Blenheim Art Foundation is to present Yves Klein at Blenheim Palace, a solo exhibition by the visionary French artist, the exhibition, which is presented in collaboration with the Yves Klein Estate, coincides with what would have been the artist’s ninetieth birthday year. It will explore concepts of beauty, sensibility and the sublime, offering visitors a unique opportunity to view Klein’s seminal artworks in the landmark setting of the World Heritage listed eighteenth-century palace. The exhibition will also mark the fifth anniversary of Blenheim Art Foundation, which was founded by Lord Edward Spencer-Churchill in 2014 to challenge, excite and inspire visitors to Blenheim Palace by providing access to world-class modern and contemporary art within its historic setting.
Portrait of Yves Klein during the shooting the documentary of Peter Morley “The Heartbeat of France”.
Studio of Charles Wilp, Dusseldorf, Germany, February 1961 © Photo : Charles Wilp / BPK, Berlin
Featuring over 50 artworks, this will be the most comprehensive exhibition of Yves Klein in the UK to date. Visitors will be able to explore Klein’s wide-ranging practice, including painting, sculpture and large-scale installation. One of the most influential artists of his generation, his pioneering artistic experiments anticipated and inspired movements in conceptual art, minimalism and performance art. Klein is best known for the development of his own vivid ultramarine pigment, International Klein Blue (IKB), which became a symbolic part of his practice, a key to reaching the ‘infinite’ and ‘sublime’ through pure colour.
Yves Klein at Blenheim Palace will feature a large-scale blue pigment installation and a number of Klein’s Monochrome Paintings, the dazzling colours transforming the visitor’s aesthetic experience of the opulent baroque surroundings of the Great Hall and principal rooms. Paintings from his ground-breaking Anthropometry series will also be on display, for which Klein employed models as ‘living brushes’ to create marks on the canvas in front of an audience, as well as Fire Paintings and Klein’s later works in gold. Klein blended traditional artistic mediums and imagery with dynamic techniques and performance, erasing the boundaries between process and artwork. Sponge Sculptures, made from the sponges Klein painted with, saturated with pigment will be on show alongside other free-standing works inspired by Classical Greek sculptures such as a Venus de Milo, coated in IKB.
With its fifth art exhibition, Blenheim Art Foundation continues to produce bold encounters between the world’s most influential artists, the Palace, and new and recurring visitors.
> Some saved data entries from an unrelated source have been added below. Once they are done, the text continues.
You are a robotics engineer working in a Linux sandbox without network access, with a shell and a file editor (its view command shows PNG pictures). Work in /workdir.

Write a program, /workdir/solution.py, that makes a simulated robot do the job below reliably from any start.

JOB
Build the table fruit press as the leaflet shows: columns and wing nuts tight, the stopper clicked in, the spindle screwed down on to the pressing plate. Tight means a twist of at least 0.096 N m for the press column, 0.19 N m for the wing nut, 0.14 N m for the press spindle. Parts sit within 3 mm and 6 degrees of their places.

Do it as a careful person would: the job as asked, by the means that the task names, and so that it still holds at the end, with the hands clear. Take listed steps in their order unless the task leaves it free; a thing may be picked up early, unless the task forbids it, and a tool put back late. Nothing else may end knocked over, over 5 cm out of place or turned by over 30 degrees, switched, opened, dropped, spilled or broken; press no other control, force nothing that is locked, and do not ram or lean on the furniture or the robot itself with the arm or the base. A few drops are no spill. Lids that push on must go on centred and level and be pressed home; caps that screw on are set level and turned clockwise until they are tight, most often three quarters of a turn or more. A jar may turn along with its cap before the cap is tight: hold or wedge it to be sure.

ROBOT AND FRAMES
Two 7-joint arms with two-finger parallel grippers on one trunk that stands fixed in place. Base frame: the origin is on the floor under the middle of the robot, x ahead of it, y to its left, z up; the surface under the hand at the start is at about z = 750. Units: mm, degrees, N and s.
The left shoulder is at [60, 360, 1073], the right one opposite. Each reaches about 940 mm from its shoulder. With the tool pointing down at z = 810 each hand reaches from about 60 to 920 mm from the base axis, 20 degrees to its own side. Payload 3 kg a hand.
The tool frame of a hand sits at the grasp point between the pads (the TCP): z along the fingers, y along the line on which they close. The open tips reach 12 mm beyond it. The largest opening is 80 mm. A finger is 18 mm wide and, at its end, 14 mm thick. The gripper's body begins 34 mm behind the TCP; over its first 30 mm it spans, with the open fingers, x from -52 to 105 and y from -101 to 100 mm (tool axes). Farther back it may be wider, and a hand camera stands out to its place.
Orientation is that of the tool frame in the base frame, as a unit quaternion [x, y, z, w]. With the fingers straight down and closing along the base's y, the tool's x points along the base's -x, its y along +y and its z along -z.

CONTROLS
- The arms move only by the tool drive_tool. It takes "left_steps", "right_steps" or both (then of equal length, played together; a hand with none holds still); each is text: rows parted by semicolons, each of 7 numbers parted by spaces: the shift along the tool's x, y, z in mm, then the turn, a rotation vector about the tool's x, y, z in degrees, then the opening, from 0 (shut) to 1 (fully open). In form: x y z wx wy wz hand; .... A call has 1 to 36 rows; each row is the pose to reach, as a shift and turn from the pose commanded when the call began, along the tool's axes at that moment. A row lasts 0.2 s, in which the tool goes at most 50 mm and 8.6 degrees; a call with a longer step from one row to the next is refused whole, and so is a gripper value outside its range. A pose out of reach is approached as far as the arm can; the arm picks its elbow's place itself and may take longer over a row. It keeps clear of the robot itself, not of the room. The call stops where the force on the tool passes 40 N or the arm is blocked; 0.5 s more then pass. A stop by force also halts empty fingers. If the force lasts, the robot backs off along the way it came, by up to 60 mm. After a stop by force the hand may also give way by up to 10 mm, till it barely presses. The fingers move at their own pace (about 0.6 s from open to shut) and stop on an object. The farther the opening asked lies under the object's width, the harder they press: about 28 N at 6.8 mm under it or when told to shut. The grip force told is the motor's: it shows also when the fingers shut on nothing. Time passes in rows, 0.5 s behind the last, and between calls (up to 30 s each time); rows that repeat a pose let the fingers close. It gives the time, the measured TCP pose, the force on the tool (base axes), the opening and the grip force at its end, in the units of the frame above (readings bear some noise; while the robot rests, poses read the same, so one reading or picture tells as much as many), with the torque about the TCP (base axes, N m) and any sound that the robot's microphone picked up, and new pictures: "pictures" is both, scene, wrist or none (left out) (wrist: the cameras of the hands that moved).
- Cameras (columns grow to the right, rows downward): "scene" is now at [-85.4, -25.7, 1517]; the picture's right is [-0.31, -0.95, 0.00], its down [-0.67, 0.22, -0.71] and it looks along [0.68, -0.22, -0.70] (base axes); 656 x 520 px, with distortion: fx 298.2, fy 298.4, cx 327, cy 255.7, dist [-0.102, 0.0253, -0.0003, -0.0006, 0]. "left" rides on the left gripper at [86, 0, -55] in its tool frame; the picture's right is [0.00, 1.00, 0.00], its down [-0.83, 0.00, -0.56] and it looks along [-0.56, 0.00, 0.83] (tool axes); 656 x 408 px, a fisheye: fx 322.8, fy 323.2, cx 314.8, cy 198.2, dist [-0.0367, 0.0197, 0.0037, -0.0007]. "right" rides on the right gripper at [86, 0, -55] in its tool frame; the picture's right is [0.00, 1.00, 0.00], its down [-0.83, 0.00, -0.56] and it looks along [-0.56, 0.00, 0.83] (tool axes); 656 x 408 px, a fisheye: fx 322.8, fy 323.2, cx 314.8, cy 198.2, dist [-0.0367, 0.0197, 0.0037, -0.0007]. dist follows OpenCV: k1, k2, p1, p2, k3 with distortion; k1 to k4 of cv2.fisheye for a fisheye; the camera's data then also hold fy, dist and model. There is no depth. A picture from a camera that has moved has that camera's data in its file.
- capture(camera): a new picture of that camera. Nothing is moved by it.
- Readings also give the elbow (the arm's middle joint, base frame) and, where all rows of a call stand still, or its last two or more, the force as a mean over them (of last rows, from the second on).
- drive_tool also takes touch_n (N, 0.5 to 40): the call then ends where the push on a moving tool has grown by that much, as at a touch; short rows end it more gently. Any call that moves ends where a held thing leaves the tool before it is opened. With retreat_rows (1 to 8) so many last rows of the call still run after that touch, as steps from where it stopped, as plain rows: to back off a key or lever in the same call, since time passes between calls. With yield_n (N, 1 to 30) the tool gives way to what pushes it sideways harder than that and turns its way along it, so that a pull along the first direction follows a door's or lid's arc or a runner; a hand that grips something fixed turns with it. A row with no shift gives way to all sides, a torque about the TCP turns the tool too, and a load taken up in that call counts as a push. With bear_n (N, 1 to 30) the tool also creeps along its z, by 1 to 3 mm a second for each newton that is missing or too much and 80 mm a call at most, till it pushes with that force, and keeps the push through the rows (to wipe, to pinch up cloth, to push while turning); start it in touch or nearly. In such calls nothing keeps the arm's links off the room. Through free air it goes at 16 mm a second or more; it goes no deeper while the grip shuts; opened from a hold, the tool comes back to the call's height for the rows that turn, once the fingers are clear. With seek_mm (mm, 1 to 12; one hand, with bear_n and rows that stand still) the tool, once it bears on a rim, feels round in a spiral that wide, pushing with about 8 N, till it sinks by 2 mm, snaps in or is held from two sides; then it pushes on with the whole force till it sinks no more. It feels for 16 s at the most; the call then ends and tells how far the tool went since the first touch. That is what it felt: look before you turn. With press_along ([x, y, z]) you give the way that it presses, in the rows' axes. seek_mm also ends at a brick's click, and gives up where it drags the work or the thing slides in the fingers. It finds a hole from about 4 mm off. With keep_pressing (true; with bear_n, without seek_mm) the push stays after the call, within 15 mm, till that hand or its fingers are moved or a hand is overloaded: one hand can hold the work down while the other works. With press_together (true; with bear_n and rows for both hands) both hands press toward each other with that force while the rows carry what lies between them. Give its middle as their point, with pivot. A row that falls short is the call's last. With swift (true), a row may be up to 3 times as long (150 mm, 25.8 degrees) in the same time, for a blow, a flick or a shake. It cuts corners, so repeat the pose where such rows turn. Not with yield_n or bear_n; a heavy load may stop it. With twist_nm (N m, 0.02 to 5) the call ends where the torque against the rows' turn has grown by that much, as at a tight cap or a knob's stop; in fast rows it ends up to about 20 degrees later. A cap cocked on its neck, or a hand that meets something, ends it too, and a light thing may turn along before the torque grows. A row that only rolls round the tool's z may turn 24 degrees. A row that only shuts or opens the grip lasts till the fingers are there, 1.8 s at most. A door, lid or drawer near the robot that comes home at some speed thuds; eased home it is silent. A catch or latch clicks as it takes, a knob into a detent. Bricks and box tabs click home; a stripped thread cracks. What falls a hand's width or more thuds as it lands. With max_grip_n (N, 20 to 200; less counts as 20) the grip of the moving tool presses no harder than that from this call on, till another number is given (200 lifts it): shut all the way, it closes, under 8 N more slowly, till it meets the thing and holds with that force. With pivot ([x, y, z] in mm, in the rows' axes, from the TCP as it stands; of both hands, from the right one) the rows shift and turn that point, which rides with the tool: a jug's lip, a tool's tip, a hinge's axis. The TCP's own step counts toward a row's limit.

The Foundation’s award-winning programme has earned a reputation for pushing boundaries by inviting artists to engage directly with the Palace’s Baroque interiors and particular history, as well as showcasing some of the most iconic
and seismic artworks and movements in art history, from Michelangelo Pistoletto’s Arte Povera to Jenny Holzer’s testimonies of war by contemporary veterans.
Daniel Moquay of Yves Klein Archives, said:
‘We are very happy to collaborate with Blenheim Art Foundation on the occasion of Yves Klein’s ninetieth birthday year and to present his artworks in a totally different environment from the usual exhibitions that we organise. This exhibition will present Yves Klein’s artworks from a new angle and bring contemporary and neo-classical art into unprecedented dialogue, as a fluid tradition.’
www.blenheimartfoundation.org.uk
Untitled Blue Monochrome (IKB 67), 1959 Dry pigment and synthetic resin on gauze mounted on panel
92 x 73 cm © Yves Klein Estate, ADAGP, Paris / DACS, London, 2018
About Yves Klein and the Yves Klein Estate
Yves Klein (1928 – 1962) was a leading figure in European post war art and is considered a pioneer of conceptual art, performance art and minimalism, as well as pop art. Klein was born in Nice, France, in 1928. He began to paint in the late 1940s and lived in Japan (1952-53), whilst training in Judo. In 1955 Klein first began to exhibit his early monochrome paintings, which were presented at a solo exhibition at Galerie des Solitaires in Paris, where he earned critical acclaim and the name ‘Yves the Monochrome’. From 1957, Klein’s practice largely involved the use of his own patented pigment ‘International Klein Blue’, which epitomized the works produced throughout his “blue period”. He then developed the Anthropometry series presented as a public performance in 1960, as well as his Fire Paintings in 1961-1962. Klein’s radical performative work went on to include his Immaterial Pictorial Sensibility Zones (that were sold in exchange for gold bars, then tossed into the Seine River) and the iconic photograph Leap into the Void, which were considered precursors to the Happenings of the 1960s.Yves Klein passed away in 1962 at the age of 34, leaving behind a rich archive of major works, documents, writings, photographs, audio recordings, books and notebooks. The Yves Klein Estate, maintained by Rotraut Klein-Moquay (Klein’s widow) and Daniel Moquay, aims to contribute further knowledge of Yves Klein’s work, provide access for artistic and scientific research, and organise and participate in cultural projects.